Diamond Color Guide
A diamond's color refers to a diamond's transparency, or lack of color saturation. Almost all diamonds contain some degree of color impurity caused by traces of boron, nitrogen, hydrogen or other elements. Most diamonds are affected primarily by nitrogen traces, which create pale yellowish or brownish tints.
When shopping for a diamond, be aware that the most valuable diamonds have the least amount of color. It is important to note that there is a category of diamonds known as fancy diamonds which are actual colored diamonds. These include but are not limited to pink diamonds, blue diamonds, and even yellow diamonds.
What Is The Right Color For Me?
Even though the differences in apprearance between colorless and near-coloreless diamonds can be subtle, the differences in price are often considerable. If you are sensitive to low color grades, then a higher color (D-F) may be in order. If you have difficulty differentiating between different color grades, then you may want to consider a nearly colorless diamond.
The brilliance of the round brilliant diamond affords you more flexibility with the color grade because the brilliancy of the shape makes the color less detectable. With the case of the round brilliant, anything over I color is typically adequate, and will appear colorless to the untrained eye unless held up against a diamond that is at least three color grades above it, such as an E or F colored diamond. In this context you may want to consider the hundreds to thousands of dollars that you can save by going with a lower color diamond. For example, you can use the difference towards the carat weight and get a larger diamond, or consider a diamond with a better cut, thus providing you with a more sparkling and dazzling stone.
If you are looking to mount the diamond into yellow gold you can enjoy greater flexibility with your chosen color.

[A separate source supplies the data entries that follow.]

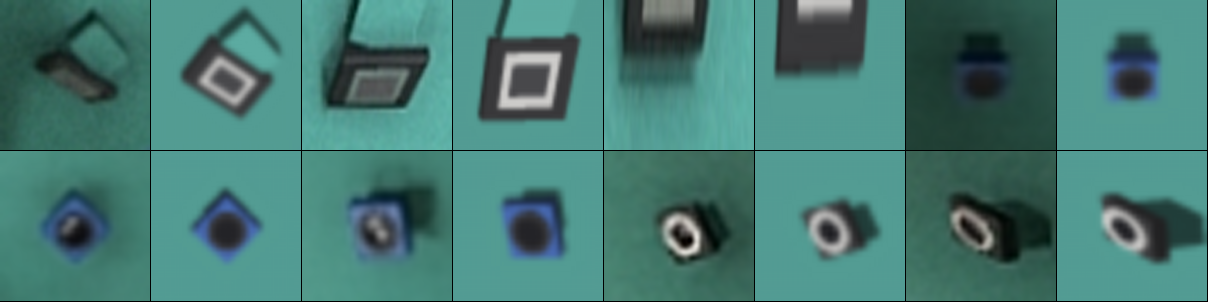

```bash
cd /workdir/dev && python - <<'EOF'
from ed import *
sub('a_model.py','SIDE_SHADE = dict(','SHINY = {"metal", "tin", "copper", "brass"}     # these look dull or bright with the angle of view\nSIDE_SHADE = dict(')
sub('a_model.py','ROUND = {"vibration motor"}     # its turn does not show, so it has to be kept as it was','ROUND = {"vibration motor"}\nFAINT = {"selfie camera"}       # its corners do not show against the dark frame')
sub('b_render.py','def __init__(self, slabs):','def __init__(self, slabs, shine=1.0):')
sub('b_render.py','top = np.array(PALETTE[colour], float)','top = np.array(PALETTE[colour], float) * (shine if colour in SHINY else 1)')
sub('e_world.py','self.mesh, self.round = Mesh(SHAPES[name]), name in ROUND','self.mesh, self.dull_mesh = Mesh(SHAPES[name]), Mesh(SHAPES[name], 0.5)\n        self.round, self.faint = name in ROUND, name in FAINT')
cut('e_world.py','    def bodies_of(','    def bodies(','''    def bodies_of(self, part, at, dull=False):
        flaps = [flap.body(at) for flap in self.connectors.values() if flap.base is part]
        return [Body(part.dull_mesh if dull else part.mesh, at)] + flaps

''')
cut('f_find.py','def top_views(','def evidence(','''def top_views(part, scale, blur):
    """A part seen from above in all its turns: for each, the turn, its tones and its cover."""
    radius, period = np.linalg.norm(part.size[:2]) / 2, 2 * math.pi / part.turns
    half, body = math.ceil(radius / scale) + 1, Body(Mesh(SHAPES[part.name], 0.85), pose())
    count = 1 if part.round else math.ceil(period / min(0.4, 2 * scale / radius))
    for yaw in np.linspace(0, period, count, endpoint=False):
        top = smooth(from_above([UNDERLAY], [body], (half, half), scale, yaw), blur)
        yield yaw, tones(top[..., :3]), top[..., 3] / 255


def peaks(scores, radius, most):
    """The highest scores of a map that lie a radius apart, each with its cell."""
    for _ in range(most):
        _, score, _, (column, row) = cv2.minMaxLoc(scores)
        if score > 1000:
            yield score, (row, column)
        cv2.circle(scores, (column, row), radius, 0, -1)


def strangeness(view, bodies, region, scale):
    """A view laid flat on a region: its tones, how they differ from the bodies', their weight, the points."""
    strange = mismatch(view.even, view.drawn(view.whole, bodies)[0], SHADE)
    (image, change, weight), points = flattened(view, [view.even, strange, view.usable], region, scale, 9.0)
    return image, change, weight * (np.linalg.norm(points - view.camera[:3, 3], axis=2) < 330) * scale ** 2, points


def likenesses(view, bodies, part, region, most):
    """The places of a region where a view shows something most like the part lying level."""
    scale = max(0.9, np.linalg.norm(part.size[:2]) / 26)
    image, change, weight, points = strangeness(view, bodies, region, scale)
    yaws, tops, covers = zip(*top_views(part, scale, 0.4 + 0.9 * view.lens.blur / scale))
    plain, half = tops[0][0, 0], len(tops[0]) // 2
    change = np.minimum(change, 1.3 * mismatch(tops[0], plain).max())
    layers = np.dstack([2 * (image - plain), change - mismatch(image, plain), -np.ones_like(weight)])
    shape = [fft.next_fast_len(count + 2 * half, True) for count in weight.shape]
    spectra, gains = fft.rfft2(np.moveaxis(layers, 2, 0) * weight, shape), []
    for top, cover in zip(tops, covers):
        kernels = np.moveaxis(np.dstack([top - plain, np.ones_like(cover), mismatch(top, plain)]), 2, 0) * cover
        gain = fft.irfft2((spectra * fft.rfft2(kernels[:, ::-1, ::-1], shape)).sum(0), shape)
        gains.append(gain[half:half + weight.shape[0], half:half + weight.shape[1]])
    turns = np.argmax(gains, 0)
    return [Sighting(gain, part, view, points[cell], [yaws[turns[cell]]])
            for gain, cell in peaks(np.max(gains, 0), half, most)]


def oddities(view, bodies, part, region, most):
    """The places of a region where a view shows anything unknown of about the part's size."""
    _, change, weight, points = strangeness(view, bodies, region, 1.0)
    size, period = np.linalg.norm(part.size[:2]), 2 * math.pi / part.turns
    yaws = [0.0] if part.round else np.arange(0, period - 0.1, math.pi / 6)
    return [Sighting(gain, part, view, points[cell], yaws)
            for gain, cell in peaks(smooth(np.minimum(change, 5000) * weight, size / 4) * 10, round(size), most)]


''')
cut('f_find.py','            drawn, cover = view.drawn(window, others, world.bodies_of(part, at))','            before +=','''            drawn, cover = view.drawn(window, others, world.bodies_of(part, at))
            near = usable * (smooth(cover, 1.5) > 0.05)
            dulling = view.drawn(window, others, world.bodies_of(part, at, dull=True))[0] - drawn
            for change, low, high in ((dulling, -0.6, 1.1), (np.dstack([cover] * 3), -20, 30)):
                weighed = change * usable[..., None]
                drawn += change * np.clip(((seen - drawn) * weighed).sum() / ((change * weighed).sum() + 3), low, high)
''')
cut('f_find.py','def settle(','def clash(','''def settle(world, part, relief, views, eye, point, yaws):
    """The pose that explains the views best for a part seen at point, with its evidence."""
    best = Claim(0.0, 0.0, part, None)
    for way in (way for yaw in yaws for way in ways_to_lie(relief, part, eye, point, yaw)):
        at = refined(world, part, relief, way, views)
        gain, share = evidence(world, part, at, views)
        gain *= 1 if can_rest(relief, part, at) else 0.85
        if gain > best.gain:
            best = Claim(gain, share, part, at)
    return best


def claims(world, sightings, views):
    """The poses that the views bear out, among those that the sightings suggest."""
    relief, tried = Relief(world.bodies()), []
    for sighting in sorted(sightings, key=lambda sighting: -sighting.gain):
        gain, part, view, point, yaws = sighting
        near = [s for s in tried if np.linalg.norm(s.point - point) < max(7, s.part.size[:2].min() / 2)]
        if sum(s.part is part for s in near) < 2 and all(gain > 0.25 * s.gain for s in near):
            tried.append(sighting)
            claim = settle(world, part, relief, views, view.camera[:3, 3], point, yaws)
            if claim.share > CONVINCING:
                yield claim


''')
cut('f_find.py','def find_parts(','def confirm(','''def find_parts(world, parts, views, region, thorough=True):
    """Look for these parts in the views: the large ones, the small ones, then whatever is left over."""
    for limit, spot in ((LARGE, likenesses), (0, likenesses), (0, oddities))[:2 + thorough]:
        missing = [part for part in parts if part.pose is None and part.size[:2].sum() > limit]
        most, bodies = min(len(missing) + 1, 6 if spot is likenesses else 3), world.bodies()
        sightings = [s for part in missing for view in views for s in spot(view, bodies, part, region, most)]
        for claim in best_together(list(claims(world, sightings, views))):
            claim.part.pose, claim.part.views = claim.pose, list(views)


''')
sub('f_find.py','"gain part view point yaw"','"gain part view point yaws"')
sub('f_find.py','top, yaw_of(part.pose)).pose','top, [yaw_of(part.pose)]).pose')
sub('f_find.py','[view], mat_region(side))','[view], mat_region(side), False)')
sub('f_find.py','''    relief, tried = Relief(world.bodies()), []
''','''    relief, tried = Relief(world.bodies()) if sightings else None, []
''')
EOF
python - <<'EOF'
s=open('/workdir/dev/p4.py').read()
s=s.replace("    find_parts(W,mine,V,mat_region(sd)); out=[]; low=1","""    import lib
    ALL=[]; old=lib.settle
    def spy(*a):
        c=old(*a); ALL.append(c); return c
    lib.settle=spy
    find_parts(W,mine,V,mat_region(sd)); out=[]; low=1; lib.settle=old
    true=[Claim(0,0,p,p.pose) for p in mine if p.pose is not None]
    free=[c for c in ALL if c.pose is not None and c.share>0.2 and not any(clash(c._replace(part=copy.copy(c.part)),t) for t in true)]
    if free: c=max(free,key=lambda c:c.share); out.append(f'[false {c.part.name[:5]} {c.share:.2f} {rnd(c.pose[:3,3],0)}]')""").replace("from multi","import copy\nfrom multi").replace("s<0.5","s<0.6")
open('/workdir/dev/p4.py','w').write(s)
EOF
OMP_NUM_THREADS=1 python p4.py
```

The diamond will not appear as yellow when mounted up against the yellow gold because of the lack of contrast. Even get a diamond with a J or K will still appear to be colorless to the untrained eye under these circumstances.
Diamonds with pointed ends, specifically radiant, marquise, trillion, pear and sometimes even princess shaped diamonds tend to focus the color on these points. It is usually best to stay with a color grade of H and higher when choosing these shapes. In a pronged setting, the prongs will usually hide this color concentration.
Color Grading
Diamonds are graded for color by examining them face-down under a controlled light. The diamond's color is then compared to the diamond Master-Set that have predetermined and calibrated colors.
The Gemological Institute of America's (GIA) created the standard for industry's standard for diamond color grading. The GIA's color grading system begins with D, the whitest color, and continues through the alphabet to Z, for stones that are yellowish or brownish. Before the universal diamond color grading standard was created there were several other diamond color scales were being used by the international diamond community. GIA's intended to differentiate their new system from the others and did so by using the letters D-Z that have never before used for diamond grading.
Diamond Color
D: Completely Colorless. This is the highest color grade a diamond can receive. D graded diamonds are very rare and highly priced.
E, F: Colorless and very transparent. It is very difficult to detect the traces of color in an E or F graded diamond. These diamonds are rare and highly priced.
G, H: Nearly Colorless. The color of these diamonds is nearly indiscernible from colorless options unless they are compared to each other side-by-side under a diamond grading light. When face up these diamond appear nearly colorless. These nearly colorless diamonds are still rare, but are less expensive and are considered a good value.
I, J: Nearly Colorless. Color is slightly detectable in these diamonds. The slight amount of color is not easily perceived by the unaided eye once the diamond has been mounted. These diamonds are a terrific value, and consequently compose the majority of diamonds that are used for jewelry production.
K-M: Faint Yellow. Very Noticeable color, eventhough they can still be fiery and beautiful.
N-Z: Very Light or Light Yellow. Extremely Noticeable color. Not fit to be sold as gemstones unless you are looking for dark ambery color in the gem.
What is Fluorescence?
About a third of all diamonds have fluorescence to some extent. Fluorescence causes the diamond to emit a light glow of light the same way that a white T-shirt does when placed under a short-wave UV light. Natural daylight and indoor fluroscent lighting contain small amounts of UV rays that cause the fluorscent diamonds to exhibit this slight glow. The range that a diamond can fluoresce can range from "None" to "Very Strong".
A GIA survey found that fluorescent diamonds were favored over non fluorescent diamonds in both the lower color range AND in the higher colors, (D, E, and F) which are usually discounted by the trade. Many years ago D-F colorless fluorescent diamonds were highly prized and referred to as "blue-white", but sales people abused the term by including any diamond with fluorescence. So, usage of "blue-white" was outlawed by US trade practice laws.
Some diamonds have extremely strong fluorescence and appear oily or cloudy. In direct sunlight some of these diamonds have a strong milky blue cloudiness that makes the stones very dull.
The fluoro effect in some other lighting can be evident as a bluish tint that does not dull the diamond's brightness or fire . Milkiness is not desirable but the GIA study found them to be very rare. They were unable to find enough cloudy stones to do a study from the 26,010 sample they used.